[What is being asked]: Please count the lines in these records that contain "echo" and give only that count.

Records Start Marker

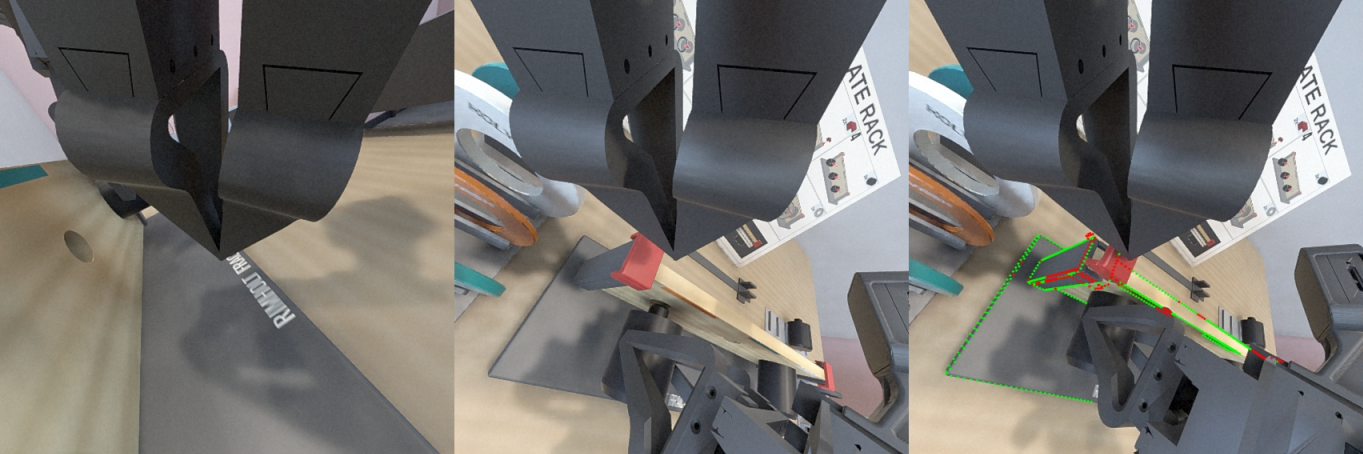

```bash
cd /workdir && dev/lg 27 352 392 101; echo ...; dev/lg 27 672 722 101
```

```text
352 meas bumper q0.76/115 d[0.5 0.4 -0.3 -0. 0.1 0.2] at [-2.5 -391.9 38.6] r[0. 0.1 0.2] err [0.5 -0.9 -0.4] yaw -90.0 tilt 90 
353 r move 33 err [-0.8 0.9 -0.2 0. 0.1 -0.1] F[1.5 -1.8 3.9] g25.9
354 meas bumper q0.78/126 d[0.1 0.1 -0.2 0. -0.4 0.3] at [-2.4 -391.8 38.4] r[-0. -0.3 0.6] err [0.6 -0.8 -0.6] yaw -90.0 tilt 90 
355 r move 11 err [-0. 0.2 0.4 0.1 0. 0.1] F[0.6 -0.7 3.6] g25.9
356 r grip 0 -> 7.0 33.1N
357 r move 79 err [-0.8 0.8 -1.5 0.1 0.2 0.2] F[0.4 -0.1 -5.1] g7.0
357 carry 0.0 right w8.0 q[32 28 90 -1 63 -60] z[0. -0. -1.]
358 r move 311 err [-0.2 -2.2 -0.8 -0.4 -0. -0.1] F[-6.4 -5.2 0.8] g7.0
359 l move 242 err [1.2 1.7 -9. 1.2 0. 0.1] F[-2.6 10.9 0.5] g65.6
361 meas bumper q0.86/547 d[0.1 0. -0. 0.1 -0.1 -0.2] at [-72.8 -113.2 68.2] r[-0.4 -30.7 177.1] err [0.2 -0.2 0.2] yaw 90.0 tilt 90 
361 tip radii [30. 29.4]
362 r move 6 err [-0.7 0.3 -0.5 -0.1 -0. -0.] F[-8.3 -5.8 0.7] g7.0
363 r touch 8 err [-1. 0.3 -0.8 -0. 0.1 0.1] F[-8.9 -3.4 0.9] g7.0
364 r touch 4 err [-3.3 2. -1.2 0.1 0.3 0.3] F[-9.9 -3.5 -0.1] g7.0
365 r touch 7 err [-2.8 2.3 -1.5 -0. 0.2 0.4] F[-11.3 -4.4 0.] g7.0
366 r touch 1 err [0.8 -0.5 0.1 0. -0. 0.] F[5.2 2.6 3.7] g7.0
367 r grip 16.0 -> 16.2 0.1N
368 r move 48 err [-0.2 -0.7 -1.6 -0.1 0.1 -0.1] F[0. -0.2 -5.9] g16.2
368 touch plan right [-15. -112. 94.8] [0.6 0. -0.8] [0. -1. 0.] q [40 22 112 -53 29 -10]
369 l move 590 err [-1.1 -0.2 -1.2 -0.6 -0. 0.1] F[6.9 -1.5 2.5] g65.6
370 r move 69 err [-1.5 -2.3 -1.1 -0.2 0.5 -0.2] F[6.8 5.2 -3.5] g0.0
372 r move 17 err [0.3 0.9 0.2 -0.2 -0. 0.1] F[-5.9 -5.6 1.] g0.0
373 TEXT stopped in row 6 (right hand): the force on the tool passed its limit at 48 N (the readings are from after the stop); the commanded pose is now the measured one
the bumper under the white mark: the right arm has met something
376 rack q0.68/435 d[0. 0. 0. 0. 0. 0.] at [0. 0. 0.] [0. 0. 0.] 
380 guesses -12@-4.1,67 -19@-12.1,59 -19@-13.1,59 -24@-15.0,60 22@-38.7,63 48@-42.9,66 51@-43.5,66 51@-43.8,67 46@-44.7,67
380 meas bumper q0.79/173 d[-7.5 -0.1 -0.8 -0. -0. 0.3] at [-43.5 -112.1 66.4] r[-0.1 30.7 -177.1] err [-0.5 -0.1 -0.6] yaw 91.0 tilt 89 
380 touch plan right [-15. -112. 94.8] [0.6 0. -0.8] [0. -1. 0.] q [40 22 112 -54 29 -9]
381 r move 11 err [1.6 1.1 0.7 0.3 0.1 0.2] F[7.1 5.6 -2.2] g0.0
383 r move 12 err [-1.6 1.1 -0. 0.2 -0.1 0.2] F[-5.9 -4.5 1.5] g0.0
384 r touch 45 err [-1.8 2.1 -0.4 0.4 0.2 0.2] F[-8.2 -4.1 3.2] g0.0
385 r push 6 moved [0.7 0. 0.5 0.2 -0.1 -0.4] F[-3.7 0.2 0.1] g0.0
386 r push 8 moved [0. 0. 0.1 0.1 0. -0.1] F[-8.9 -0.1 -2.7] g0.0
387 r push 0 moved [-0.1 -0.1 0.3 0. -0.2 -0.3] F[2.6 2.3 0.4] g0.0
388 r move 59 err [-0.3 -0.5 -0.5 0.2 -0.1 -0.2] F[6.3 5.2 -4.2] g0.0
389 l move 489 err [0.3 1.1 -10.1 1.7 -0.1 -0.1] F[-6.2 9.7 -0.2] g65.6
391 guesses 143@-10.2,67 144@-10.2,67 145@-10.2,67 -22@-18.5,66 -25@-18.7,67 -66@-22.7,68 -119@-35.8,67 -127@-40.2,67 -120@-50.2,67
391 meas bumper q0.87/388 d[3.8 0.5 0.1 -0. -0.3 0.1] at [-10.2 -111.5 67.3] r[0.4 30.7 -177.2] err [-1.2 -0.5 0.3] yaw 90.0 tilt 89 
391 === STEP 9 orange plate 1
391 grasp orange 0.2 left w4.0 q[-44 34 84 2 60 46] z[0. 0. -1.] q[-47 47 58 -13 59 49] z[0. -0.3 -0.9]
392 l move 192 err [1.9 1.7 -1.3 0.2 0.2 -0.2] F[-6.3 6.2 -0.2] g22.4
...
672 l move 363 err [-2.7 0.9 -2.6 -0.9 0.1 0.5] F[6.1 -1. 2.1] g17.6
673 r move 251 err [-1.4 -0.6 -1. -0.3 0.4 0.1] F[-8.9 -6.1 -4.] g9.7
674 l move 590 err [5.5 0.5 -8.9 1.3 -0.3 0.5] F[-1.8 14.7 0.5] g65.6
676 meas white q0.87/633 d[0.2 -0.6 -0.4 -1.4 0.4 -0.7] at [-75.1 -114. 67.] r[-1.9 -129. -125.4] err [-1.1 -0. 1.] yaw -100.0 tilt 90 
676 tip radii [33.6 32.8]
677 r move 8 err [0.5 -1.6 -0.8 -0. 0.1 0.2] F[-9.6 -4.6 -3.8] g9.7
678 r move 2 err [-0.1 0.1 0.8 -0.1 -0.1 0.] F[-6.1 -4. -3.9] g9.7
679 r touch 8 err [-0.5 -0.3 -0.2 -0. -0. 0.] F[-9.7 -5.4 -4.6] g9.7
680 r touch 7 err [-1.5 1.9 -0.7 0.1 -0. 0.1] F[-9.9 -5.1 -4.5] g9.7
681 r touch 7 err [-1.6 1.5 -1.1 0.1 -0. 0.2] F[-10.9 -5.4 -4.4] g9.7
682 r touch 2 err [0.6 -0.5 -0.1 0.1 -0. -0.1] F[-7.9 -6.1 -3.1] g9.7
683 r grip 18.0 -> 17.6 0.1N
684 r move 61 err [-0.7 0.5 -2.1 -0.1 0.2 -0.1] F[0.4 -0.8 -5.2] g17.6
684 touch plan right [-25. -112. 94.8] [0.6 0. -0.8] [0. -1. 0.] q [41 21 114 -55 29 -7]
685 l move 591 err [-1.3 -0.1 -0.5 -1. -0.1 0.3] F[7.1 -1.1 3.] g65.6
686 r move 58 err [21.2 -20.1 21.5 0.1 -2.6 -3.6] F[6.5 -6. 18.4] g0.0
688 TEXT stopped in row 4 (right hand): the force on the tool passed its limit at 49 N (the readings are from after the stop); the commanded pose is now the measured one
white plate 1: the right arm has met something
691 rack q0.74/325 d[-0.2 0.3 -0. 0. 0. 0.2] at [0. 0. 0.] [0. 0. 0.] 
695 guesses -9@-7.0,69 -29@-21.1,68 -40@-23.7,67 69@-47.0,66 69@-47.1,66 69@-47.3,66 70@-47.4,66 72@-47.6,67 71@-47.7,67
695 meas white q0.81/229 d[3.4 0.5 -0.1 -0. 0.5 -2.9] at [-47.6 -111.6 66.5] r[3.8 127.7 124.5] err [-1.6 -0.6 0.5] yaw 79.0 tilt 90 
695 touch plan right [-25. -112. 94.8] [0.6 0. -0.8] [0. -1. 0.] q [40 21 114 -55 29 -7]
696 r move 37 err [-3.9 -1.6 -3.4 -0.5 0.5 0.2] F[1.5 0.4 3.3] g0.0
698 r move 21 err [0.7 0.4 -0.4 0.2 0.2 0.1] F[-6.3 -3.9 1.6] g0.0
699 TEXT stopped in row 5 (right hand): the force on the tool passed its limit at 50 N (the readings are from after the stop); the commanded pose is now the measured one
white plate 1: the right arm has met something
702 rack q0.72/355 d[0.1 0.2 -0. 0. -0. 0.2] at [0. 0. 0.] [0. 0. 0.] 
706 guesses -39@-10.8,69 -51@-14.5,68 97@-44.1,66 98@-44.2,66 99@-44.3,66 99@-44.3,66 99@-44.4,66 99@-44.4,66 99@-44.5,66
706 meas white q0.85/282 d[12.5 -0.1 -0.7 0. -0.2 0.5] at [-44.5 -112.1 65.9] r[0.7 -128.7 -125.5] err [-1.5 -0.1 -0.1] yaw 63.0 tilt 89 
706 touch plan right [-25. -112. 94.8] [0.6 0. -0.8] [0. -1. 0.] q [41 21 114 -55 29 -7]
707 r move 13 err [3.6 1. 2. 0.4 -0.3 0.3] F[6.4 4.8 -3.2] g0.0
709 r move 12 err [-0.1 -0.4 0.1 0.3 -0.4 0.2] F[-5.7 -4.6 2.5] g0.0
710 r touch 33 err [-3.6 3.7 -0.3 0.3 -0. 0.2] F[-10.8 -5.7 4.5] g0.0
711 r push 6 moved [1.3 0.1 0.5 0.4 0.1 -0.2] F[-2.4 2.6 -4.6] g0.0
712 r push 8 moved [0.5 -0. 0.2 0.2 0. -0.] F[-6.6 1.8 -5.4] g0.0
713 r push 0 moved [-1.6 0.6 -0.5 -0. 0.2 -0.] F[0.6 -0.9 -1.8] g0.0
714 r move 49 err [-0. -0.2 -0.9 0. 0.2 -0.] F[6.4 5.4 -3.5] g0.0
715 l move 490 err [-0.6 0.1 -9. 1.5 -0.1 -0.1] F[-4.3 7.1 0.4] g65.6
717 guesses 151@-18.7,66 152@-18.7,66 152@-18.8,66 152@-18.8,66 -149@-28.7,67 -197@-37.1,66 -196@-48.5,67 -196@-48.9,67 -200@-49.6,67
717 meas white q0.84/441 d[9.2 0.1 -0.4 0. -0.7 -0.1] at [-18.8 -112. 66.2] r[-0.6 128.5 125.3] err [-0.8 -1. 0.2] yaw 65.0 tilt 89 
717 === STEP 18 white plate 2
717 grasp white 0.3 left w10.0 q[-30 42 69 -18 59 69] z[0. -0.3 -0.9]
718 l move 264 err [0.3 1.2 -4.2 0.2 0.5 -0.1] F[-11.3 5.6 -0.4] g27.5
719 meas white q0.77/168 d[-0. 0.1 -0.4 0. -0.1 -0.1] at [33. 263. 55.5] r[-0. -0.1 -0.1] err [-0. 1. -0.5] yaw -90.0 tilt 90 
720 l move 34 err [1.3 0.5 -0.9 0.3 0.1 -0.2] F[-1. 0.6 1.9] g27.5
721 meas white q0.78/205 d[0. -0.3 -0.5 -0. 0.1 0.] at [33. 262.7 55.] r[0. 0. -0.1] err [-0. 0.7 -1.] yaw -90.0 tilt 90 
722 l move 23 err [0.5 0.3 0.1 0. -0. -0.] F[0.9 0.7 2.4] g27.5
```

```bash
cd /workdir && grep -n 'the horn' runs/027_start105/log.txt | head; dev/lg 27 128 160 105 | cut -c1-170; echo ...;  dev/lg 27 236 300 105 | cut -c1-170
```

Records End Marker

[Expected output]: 2